Thoothukudi has opened up the tale of a serial polluter

Tamil Nadu’s coastal town of Thoothukudi is slowly limping back to normalcy after indiscriminate police firing last Tuesday claimed 13 lives.
Representational Image.
Representational Image.

Tamil Nadu’s coastal town of Thoothukudi is slowly limping back to normalcy after indiscriminate police firing last Tuesday claimed 13 lives.

The police repression of people demanding an end to the pollution of their soil and water has shocked the conscience of the nation. Images of a policeman standing atop a police vehicle and picking off protestors with his gun, will not be easily forgotten.

Unfortunately, it takes a huge human tragedy to get things moving. The Madras High Court has stayed Sterlite’s expansion plans which seek to double copper production to 8 lakh tonnes per annum. And after all the procrastination, the Tamil Nadu government has announced the closure of the copper plant. 

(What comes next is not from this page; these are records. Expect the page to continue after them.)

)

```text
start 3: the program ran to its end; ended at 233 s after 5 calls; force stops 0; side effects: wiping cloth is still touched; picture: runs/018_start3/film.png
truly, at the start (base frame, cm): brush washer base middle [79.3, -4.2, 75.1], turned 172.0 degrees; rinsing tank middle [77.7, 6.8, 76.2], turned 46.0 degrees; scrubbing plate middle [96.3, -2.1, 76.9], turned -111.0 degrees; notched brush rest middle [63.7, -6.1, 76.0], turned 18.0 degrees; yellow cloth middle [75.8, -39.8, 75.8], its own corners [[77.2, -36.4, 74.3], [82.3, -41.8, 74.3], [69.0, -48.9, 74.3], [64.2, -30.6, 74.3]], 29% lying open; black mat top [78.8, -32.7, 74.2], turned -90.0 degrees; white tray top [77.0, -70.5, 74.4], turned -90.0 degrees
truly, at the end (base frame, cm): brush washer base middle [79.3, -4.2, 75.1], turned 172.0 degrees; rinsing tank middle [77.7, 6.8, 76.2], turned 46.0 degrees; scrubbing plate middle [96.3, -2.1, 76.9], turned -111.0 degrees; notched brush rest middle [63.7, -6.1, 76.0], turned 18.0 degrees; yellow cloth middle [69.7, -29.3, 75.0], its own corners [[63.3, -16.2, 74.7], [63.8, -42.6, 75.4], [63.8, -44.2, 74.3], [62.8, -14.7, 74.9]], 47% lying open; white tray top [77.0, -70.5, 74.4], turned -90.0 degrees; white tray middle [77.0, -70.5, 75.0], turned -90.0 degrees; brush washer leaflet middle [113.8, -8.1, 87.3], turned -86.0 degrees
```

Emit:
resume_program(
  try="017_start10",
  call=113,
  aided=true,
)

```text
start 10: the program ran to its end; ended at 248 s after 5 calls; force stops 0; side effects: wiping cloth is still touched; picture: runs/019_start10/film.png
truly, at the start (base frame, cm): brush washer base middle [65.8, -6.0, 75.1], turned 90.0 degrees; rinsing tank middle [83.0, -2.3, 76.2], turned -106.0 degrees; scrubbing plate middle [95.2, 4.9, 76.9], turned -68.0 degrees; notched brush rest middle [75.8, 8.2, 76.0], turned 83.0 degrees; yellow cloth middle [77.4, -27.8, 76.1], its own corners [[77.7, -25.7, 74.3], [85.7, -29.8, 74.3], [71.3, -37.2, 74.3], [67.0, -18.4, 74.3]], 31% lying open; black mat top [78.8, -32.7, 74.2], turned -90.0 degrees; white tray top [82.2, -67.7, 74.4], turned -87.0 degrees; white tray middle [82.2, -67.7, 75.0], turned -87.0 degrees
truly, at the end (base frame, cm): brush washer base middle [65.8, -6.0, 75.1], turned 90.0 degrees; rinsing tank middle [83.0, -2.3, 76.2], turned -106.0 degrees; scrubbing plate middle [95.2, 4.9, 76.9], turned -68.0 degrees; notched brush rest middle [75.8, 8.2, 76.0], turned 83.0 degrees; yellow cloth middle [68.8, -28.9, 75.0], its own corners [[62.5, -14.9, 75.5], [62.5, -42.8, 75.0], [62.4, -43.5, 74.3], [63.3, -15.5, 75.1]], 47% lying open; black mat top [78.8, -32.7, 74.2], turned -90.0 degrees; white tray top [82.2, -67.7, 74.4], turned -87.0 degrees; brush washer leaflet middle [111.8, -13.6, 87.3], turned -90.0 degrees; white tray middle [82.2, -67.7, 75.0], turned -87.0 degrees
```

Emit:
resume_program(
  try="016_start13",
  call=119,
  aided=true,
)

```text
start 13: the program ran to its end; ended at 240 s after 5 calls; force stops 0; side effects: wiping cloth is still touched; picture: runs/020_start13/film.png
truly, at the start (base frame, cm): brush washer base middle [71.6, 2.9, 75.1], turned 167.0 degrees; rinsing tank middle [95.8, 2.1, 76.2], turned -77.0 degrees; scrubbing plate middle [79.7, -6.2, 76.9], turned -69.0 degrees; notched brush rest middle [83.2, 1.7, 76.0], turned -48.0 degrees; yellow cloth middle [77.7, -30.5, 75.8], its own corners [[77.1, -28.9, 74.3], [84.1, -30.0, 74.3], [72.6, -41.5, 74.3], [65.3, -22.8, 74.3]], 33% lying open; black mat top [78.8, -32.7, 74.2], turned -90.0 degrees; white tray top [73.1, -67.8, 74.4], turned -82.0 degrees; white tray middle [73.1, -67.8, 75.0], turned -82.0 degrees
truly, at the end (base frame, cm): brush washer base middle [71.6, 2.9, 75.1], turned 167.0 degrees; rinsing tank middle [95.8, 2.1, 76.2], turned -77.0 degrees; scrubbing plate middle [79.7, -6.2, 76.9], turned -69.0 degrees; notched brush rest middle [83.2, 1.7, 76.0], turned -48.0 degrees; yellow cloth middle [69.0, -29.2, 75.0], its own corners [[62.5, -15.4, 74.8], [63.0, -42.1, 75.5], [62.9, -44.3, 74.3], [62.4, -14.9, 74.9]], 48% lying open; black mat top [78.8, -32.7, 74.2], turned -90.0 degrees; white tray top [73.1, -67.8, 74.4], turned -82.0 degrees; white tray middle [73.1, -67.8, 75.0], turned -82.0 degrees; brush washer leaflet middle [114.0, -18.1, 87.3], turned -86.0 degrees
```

Sterlite Industries, its owner London-registered Vedanta Resources Plc, and chairman Anil Aggarwal are shaken up but are willing to bide their time. They are veterans of many environmental protests. Vedanta founder Anil Aggarwal is, after all, a crisis-hardened businessman who has risen from a small-time scrap dealer. 

SORDID HISTORY 

It is not the first protests or deaths that Sterlite had to deal with in Tuticorin. Sterlite set up shop in Tuticorin after its bid to install a copper smelter in Ratnagiri, Maharashtra failed in 1993. The TN factory was first closed in November 1998 after the Madras High court found evidence of a gas leak and arsenic poising of the soil. 

Production got going after a few days and the company expanded both capacity and environmental violations. Again in 20 September 2010, reacting to a writ petition by the National Trust for a Clean Environment, the Madras High Court shut the plant.

Production again resumed till a massive gas leak in March 2013 saw people suffocating and suffering from eye irritation and even miscarriages.

The Pollution Board closed the plant, but Sterlite denied any wrongdoing. The dispute finally went up to the Supreme Court, which ruled that the plant “did pollute the environment through emissions which did not conform to the standards laid down by the TNPCB…”. But once again Sterlite was let off the hook. The court allowed it to resume production with a fine of Rs 100 crore.

Despite all the environmental brouhaha, the London-headquartered Vedanta Resources Plc, of which Sterlite is a subsidiary, has grown rapidly reporting a 33 percent rise in revenue to $15.4 billion, and a surge in operating profit to $ 4.1 billion for financial year 2017-18. But its record as a corporate citizen has hardly been exemplary. 

SERIAL POLLUTER

Vedanta fought and lost a long battle for bauxite mining rights in the Nyamgiri Hills, in the Kalahandi district of Orissa. When it got its regulatory permissions, it had not contended with the local Donghria Kondh tribal people who regarded the Hills as their soul and God, and who refused to let the company in.

The battle went to the Supreme Court, which in 2013 interestingly ruled that the local people should take a call.  All the village councils voted against the project. 

Last year Zambian farmers sought damages before a London court claiming that Vedanta subsidiary Konkola Copper Mines had destroyed their land and livelihood by polluting local water resources. 

Looking at Vedanta’s sordid history of repression and environmental damage, it is obvious that collusion at all levels of government has been the order of the day. It is therefore refreshing to know that there are those who have taken corporate action against Vedanta. In 2010, the Church of England sold its $5.06 million stake, while a Norwegian Fund too exited in protest in 2007.

“We are not satisfied that Vedanta has shown, or is likely in future to show, the level of respect for human rights and local communities that we expect,” the Church of England said in a statement. 

The two most common arguments used to bend the law are: shutdowns will extinguish jobs; and, the heavy investments already made will be lost. In fact, if Vedanta and its polluting ways are not stopped, the loss of jobs and lives will be much more severe as illustrated in recent days in Thoothukudi. 

Arguing that shutting polluters is impractical as heavy investments will be lost is even more specious. It was used in the case of Sterlite by the apex court who limited itself to fining the company heavily. 

As we have seen, thanks to official collusion, the Rs 100 crore fine proved to be no deterrent. If the Korean heavyweight steelmaker POSCO had to leave the country after committing $12 billion investments, why should Vedanta get special ‘protective’ treatment?